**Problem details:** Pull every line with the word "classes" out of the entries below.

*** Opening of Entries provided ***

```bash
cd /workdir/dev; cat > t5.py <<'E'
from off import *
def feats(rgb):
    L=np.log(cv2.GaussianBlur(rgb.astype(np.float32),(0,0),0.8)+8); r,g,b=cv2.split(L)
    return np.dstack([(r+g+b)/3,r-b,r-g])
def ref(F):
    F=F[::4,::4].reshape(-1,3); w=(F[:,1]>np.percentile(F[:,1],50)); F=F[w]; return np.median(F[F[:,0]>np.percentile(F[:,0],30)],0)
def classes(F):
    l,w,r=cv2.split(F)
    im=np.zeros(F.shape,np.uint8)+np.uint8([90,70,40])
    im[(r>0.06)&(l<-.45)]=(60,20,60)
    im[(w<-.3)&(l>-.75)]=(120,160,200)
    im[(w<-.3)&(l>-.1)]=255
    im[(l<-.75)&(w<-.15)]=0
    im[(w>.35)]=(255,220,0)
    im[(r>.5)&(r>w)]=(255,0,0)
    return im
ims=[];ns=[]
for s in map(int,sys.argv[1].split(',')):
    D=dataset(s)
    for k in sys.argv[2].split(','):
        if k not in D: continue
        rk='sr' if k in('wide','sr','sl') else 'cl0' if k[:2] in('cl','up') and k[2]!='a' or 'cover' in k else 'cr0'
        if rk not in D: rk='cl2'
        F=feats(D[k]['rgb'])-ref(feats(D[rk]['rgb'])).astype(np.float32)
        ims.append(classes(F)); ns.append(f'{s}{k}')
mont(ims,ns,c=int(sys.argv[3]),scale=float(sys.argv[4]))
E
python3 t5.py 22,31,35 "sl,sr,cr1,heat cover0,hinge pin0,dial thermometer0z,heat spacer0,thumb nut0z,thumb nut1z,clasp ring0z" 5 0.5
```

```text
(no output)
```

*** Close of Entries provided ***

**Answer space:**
def classes(F):
        ims.append(classes(F)); ns.append(f'{s}{k}')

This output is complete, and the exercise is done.